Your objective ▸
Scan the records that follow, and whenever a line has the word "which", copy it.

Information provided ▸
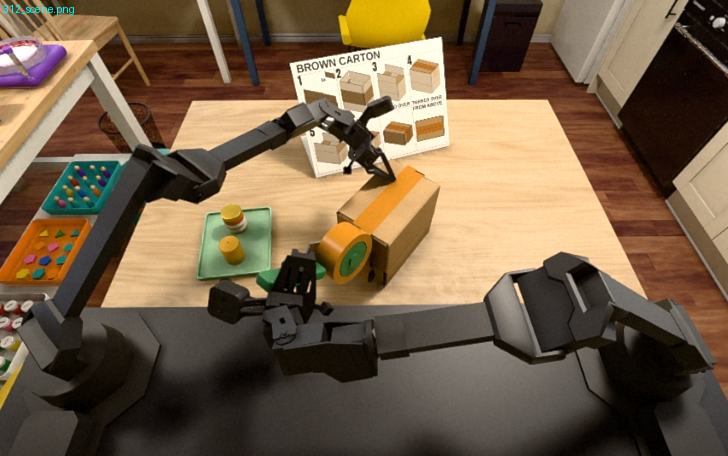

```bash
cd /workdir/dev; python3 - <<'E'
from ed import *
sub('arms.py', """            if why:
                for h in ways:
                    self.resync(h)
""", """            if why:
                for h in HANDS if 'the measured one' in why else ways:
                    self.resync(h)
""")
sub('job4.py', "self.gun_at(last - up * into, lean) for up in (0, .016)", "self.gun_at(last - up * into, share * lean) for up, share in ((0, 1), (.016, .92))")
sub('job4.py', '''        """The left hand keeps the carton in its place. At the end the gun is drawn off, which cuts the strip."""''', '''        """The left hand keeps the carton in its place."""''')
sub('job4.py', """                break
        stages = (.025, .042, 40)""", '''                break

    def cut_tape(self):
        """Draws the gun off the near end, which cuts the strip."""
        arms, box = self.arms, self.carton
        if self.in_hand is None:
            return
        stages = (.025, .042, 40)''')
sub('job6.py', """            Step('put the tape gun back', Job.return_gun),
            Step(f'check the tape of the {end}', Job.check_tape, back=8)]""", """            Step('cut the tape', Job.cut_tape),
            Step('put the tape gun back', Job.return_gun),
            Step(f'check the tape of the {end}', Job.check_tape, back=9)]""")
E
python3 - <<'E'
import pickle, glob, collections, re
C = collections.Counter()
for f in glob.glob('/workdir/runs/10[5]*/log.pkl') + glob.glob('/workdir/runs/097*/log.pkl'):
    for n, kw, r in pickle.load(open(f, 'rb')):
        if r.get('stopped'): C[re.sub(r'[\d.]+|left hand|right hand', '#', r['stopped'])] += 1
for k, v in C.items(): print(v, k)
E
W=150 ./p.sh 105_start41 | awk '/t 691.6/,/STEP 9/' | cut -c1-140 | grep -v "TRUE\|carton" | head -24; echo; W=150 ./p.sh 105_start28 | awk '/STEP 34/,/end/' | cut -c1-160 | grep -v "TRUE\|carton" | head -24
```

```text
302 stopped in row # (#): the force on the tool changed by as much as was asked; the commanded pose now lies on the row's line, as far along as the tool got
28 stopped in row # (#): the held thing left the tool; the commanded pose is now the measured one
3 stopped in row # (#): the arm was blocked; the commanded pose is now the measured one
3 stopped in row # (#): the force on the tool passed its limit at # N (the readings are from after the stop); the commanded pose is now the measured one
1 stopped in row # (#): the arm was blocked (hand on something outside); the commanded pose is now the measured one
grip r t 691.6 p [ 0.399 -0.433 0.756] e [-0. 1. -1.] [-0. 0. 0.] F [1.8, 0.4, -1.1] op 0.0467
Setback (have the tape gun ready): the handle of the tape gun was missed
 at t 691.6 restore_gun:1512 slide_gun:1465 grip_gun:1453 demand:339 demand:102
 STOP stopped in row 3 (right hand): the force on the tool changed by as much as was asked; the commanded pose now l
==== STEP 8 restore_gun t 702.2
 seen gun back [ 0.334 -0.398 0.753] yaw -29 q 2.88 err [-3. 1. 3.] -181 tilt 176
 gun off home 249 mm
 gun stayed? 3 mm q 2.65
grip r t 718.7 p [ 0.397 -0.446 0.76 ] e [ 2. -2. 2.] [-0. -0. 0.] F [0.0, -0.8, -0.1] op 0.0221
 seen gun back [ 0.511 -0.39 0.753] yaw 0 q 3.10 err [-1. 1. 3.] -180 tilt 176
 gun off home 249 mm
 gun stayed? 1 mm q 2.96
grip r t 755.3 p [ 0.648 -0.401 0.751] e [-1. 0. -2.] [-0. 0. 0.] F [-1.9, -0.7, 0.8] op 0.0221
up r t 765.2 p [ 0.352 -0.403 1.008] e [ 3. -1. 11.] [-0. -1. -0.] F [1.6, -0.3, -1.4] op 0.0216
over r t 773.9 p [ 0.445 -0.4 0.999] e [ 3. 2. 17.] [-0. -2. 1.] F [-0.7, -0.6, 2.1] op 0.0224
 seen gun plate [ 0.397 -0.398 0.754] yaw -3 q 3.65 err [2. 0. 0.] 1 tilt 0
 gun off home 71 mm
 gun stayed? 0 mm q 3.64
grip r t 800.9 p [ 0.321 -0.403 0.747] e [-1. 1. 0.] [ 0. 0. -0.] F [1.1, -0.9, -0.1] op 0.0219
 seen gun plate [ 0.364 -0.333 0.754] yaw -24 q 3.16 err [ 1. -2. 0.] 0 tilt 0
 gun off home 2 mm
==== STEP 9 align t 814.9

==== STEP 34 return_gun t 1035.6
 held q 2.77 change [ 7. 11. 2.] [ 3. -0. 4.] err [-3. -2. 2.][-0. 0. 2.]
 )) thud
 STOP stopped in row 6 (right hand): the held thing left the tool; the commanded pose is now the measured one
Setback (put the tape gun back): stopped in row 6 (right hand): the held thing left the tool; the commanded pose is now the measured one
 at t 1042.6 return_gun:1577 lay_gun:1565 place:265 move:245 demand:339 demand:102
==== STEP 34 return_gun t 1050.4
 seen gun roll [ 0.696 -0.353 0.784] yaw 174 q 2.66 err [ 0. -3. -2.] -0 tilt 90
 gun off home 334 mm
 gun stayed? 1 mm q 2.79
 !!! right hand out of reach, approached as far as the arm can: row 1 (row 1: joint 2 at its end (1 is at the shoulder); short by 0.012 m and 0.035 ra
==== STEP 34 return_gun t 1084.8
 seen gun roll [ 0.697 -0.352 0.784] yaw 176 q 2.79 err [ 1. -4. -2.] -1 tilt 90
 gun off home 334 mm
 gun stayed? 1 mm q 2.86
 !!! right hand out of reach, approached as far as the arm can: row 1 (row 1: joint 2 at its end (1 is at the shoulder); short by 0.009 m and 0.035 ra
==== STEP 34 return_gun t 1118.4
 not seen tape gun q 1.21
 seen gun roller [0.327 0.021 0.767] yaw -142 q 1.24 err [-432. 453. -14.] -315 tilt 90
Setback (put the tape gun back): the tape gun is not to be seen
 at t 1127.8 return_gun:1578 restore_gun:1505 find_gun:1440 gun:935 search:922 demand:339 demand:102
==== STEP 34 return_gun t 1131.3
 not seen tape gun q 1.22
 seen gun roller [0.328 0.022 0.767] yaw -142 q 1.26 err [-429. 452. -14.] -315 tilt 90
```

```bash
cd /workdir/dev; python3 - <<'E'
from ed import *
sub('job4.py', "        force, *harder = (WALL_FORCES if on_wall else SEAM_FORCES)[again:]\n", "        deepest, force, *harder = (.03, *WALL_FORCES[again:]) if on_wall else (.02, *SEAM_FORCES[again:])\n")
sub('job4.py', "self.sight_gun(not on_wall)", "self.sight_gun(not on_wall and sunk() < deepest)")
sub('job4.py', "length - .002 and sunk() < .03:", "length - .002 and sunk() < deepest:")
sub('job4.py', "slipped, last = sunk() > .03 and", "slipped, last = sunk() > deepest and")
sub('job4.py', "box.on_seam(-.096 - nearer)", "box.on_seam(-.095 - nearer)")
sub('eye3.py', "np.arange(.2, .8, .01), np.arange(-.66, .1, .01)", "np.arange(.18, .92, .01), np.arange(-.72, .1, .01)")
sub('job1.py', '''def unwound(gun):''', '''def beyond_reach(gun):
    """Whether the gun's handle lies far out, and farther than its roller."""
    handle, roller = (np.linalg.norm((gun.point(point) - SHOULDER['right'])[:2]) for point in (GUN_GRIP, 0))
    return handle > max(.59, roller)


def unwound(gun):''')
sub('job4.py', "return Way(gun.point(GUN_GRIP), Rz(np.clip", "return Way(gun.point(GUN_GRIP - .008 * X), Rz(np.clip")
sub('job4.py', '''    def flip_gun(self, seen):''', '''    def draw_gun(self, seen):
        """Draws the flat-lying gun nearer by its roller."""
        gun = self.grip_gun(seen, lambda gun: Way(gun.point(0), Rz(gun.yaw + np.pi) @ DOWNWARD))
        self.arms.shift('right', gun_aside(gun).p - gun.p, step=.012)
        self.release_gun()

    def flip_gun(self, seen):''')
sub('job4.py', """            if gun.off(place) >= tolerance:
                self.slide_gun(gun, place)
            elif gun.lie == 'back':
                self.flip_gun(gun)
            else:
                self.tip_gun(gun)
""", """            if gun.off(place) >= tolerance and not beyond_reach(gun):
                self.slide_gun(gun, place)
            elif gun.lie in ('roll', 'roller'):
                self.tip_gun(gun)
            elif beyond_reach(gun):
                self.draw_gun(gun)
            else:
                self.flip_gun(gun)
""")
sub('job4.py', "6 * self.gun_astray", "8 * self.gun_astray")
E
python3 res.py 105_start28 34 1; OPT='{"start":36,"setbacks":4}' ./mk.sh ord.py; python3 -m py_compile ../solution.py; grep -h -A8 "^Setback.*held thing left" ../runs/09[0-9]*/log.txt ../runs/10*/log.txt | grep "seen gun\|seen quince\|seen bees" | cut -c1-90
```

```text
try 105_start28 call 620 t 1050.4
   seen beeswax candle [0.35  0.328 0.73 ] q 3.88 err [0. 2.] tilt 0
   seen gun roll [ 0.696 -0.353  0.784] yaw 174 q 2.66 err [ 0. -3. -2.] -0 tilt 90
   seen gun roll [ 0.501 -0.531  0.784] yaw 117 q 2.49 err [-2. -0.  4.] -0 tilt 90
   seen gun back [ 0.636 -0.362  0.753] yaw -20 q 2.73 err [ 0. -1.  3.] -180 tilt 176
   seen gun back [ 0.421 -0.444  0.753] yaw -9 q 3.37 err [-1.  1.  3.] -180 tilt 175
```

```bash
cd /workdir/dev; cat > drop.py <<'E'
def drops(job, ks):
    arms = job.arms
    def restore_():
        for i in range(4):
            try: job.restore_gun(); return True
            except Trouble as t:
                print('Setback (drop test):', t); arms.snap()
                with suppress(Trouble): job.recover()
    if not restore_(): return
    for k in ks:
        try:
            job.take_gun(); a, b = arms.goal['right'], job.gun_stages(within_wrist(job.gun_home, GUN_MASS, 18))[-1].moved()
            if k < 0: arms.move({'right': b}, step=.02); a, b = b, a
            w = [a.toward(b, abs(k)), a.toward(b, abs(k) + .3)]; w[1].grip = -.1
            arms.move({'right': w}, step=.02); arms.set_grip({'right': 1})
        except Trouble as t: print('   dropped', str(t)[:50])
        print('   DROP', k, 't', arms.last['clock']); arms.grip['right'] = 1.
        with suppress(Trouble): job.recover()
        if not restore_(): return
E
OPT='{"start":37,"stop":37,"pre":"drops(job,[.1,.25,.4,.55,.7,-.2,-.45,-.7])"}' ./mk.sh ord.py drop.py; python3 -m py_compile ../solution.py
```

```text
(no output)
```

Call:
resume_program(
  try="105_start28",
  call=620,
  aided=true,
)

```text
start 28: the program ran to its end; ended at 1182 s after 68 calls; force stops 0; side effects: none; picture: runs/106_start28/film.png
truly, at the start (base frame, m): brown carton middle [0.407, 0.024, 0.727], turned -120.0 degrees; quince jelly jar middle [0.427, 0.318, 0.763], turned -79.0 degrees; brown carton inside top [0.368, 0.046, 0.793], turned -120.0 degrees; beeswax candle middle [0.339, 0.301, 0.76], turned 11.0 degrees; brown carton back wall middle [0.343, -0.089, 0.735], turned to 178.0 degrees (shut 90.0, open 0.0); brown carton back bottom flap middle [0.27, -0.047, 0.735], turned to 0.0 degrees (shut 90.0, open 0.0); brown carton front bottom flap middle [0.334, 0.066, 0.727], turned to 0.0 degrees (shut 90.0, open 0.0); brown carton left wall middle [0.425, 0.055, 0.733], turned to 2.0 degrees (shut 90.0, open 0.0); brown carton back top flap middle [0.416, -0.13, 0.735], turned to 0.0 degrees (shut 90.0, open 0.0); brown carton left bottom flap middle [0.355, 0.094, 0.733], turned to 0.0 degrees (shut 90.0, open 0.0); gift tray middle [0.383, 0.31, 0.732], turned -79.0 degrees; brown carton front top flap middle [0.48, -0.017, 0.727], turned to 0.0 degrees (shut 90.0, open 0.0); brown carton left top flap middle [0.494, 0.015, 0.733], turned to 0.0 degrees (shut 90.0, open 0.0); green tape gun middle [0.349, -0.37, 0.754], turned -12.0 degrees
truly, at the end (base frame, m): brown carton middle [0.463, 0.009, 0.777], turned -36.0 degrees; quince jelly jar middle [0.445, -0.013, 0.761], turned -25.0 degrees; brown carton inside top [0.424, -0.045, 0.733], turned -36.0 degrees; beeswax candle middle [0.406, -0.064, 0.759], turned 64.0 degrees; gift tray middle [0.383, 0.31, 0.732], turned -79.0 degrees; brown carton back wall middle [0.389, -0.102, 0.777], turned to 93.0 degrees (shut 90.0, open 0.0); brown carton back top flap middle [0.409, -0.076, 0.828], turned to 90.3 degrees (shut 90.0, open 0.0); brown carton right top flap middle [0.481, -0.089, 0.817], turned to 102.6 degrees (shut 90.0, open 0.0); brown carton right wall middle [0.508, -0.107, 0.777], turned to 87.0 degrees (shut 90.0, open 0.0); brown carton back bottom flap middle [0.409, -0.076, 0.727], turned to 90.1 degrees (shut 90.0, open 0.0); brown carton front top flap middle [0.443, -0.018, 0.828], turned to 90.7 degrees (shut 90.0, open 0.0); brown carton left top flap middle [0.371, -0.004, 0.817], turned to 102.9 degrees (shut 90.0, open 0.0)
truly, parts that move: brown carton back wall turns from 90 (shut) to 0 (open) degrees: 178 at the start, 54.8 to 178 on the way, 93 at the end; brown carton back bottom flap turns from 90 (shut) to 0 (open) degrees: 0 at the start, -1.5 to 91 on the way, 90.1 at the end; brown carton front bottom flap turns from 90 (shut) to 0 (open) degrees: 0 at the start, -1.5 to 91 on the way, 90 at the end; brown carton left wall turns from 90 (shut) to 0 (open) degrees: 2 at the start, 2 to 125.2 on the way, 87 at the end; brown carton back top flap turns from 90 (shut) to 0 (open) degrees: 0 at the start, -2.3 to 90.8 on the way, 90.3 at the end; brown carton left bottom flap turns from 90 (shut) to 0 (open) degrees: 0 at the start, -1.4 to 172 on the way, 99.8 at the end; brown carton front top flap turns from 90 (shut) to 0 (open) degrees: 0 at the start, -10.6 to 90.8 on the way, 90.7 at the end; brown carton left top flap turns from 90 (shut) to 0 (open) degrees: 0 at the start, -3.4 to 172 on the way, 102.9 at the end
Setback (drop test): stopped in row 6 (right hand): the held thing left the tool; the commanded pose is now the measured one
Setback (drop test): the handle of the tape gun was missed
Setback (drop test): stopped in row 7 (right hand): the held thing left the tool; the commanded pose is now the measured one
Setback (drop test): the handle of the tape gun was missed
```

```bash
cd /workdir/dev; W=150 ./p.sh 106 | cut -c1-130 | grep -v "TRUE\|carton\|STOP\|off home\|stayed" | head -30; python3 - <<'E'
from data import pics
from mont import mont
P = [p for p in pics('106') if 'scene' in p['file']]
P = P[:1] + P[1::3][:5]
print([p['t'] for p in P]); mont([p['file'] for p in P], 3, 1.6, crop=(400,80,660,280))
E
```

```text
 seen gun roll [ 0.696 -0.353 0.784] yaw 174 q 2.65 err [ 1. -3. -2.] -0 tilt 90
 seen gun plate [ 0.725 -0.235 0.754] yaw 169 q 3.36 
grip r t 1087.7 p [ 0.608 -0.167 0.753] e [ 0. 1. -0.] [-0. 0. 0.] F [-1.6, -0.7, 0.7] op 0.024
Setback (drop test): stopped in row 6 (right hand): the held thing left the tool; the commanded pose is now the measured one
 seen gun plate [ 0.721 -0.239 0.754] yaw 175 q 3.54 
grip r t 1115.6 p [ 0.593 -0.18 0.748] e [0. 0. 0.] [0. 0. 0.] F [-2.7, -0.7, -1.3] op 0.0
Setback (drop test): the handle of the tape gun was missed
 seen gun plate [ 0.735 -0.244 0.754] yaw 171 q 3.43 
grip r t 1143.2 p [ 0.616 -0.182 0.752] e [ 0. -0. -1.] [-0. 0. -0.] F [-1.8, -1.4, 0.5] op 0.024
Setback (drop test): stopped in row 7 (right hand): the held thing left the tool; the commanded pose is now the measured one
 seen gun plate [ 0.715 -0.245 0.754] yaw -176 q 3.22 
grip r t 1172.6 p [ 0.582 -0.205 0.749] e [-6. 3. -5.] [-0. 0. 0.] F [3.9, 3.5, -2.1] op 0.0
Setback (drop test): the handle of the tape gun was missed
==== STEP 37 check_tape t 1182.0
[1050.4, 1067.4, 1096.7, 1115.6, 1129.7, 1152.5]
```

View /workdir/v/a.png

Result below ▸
sub('job4.py', '''        """The left hand keeps the carton in its place. At the end the gun is drawn off, which cuts the strip."""''', '''        """The left hand keeps the carton in its place."""''')
        """Draws the gun off the near end, which cuts the strip."""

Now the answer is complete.